Employers spent $83.9 billion on prescription drugs in 2016. Check out the 10 drugs accounting for $14.8 billion of that spend.

10. Gilenya | $0.7 billion

Generic name: Fingolimod
Immunosuppressive drug used to treat flare-ups of multiple sclerosis.

9. Lantus Solostar | $0.8 billion

Generic name: Insulin glargine
Insulin treatment for diabetes.

8. Vyvanse | $0.9 billion

Generic name: Lisdexamfetamine
ADHD treatment and binge-eating disorder treatment.

7. Stelara | $0.9 billion

Generic name: Ustekinumab
Immunosuppressive used to treat plaque psoriasis and psoriatic arthritis.


6. Truvada | $0.9 billion

Generic names: Emtricitabine/Tenofovir
Antiviral used to treat HIV infection and reduce the risk of HIV infection.

5. Harvoni | $1.0 billion

Generic names: Ledipasvir/Sofosbuvir
Used to treat Hepatitis C.

4. Tecfidera | $1.1 billion

Generic name: Dimethyl fumarate
Used to treat relapsing forms of multiple sclerosis.

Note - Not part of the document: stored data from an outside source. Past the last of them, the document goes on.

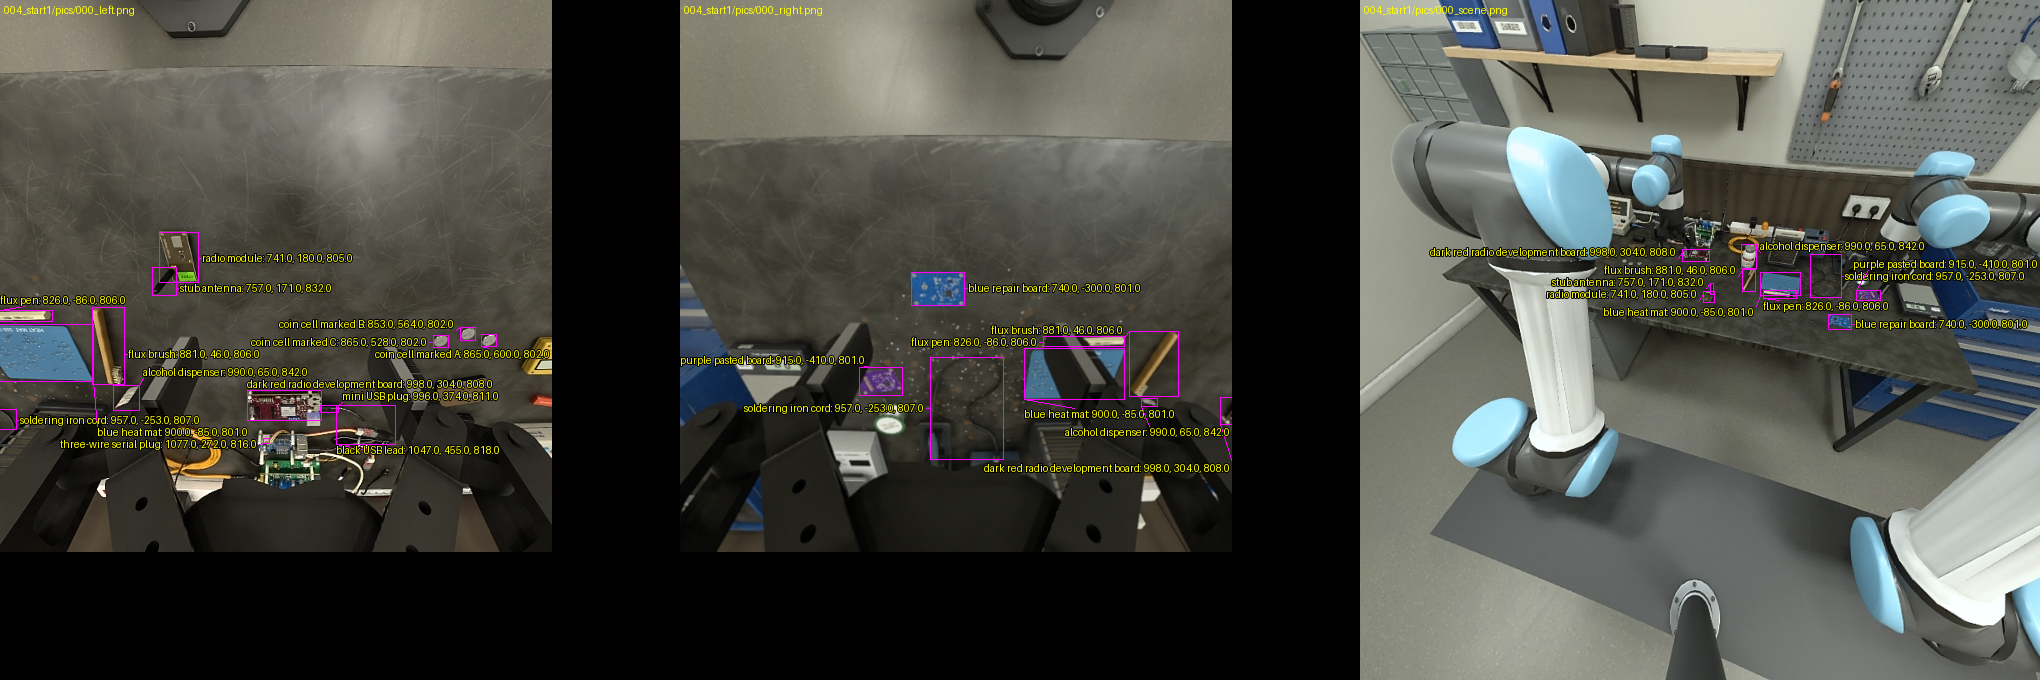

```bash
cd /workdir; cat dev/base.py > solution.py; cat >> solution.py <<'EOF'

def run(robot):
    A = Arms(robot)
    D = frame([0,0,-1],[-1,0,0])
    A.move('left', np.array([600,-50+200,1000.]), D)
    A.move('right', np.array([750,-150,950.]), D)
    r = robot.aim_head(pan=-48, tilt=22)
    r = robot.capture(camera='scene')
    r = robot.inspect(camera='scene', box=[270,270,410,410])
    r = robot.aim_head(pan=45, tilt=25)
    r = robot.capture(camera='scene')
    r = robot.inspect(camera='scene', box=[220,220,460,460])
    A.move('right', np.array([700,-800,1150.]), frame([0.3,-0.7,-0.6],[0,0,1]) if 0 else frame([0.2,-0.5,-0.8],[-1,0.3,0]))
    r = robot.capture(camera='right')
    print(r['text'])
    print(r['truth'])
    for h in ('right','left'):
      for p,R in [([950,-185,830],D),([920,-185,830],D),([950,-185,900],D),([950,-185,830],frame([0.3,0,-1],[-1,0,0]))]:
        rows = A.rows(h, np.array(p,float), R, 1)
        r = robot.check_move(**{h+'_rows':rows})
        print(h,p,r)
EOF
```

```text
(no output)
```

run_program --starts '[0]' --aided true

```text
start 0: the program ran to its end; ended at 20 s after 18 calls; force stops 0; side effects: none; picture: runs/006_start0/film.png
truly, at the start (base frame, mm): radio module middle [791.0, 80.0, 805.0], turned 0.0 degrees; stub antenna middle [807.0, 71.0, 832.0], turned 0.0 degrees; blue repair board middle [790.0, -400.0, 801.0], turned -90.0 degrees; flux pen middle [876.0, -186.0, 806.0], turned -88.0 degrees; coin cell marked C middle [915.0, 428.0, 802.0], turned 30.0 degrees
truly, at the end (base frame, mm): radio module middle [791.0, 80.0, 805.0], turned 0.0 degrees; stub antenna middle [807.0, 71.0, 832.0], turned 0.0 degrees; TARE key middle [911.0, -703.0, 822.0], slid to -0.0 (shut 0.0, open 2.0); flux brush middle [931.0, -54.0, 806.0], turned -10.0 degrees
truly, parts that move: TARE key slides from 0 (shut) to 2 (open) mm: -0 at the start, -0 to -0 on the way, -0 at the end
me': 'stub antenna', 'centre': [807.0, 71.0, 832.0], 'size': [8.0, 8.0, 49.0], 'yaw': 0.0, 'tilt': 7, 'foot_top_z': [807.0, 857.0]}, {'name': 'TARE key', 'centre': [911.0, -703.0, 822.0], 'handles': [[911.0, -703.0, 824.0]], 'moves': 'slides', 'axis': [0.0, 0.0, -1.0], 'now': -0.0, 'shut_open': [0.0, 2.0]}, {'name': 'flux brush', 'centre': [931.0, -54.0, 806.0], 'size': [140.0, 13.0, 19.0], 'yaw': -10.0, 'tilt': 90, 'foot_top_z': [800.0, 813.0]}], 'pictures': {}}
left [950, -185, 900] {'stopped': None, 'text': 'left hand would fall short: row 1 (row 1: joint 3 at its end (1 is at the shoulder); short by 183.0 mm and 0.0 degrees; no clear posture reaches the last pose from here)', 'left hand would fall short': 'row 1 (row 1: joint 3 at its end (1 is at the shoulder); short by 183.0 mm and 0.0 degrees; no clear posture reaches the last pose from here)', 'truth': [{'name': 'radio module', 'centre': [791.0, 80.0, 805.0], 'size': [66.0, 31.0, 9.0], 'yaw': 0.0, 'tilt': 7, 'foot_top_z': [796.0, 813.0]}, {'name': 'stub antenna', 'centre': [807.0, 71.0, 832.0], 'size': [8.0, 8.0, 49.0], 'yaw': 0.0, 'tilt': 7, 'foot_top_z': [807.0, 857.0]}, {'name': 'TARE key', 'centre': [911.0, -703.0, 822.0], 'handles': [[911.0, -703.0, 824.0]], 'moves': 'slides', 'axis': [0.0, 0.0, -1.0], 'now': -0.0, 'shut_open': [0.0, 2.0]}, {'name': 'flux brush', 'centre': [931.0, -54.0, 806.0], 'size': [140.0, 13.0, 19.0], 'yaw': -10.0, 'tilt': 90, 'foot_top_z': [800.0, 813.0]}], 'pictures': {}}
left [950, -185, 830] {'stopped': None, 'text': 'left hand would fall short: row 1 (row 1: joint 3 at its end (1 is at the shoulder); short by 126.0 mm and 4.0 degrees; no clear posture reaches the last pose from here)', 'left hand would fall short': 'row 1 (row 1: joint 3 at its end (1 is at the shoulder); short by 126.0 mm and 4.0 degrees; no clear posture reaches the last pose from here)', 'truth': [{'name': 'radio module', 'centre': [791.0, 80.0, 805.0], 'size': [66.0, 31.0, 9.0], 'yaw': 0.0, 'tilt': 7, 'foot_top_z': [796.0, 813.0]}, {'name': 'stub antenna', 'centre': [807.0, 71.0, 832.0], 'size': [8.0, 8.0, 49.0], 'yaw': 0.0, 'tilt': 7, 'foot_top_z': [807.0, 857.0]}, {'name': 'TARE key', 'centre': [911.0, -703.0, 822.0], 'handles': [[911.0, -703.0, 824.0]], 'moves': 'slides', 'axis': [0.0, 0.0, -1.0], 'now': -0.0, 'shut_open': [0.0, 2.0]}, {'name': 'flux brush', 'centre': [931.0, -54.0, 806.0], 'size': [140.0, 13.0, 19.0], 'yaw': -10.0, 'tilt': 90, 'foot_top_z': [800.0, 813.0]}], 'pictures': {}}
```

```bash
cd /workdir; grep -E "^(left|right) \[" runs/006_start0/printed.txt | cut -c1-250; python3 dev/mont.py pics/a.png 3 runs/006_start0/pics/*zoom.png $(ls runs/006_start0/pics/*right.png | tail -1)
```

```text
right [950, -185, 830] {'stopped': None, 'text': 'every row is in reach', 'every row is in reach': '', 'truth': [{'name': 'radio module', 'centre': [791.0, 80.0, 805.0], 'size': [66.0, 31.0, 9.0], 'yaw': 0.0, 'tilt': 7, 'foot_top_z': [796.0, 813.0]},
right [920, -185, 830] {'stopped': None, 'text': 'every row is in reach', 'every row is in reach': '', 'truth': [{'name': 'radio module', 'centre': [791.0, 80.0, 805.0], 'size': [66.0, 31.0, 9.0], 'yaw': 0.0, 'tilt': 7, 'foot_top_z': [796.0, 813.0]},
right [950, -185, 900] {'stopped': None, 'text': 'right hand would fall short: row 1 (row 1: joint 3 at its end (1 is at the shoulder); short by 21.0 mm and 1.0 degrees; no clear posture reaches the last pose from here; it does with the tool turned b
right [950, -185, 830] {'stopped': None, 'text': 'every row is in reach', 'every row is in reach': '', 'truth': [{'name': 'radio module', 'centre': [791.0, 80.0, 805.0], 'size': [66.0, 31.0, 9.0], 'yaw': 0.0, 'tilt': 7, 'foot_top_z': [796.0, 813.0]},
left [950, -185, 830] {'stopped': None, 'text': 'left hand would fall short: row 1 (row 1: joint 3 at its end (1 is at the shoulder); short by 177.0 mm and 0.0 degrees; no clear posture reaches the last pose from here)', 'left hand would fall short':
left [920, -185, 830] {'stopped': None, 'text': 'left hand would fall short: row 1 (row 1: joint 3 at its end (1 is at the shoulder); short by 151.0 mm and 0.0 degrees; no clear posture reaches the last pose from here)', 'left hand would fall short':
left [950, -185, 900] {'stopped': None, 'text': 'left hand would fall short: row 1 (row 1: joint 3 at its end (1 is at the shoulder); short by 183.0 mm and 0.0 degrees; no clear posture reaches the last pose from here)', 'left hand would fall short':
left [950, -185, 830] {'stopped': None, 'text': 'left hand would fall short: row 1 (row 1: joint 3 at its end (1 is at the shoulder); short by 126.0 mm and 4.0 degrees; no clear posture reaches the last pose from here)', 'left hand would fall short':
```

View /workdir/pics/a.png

3. Copaxone | $1.2 billion

Generic name: Glatiramer acetate
Used to treat relapsing forms of multiple sclerosis.

2. Enbrel | $2.4 billion

Generic name: Etanercept
. Used to treat rheumatoid arthritis, juvenile idiopathic arthritis and psoriatic arthritis and plaque psoriasis.(Photo: JB Reed/Bloomberg)


1. Humira | $4.9 billion

Generic name: Adalimumab
Used to treat arthritis, plaque psoriasis, ankylosing spondylitis, Crohn's disease, and ulcerative colitis. (Photo: JB Reed/Bloomberg)

A new Kaiser Family Foundation study finds that employer-based health plans cover 42 percent of prescription drug costs. The study, using data from 2017, shows some of the complexity around prescription drug spending at a time when rising drug costs have been in the spotlight during health care policy debates.

With private health plans covering the largest share of drug costs, or $140 billion, Medicare Part D covered 30 percent, or $101 billion. Medicaid covered 10 percent, at $33 billion, while consumers paid out of pocket for $47 billion in prescription drug spending, or 14 percent. “Other payers” accounted for a relatively small amount of drug spending–$13 billion, or 4 percent.

The KFF study noted that the three major payors in the U.S system—private plans, Medicare, and Medicaid, account for 82 percent of prescription drug spending.

For consumers, the bite of prescription drugs varied by what kind of system they fall under: those in private plans saw 13 percent of their overall personal health care spending go for prescription drugs; those on Medicare paid a bit more, at 15 percent; and those on Medicaid paid 6 percent of their overall health care spending on drugs. The study noted that the lower Medicaid number is likely because Medicaid, serving a poorer population, has more expansive coverage, including for prescription drugs.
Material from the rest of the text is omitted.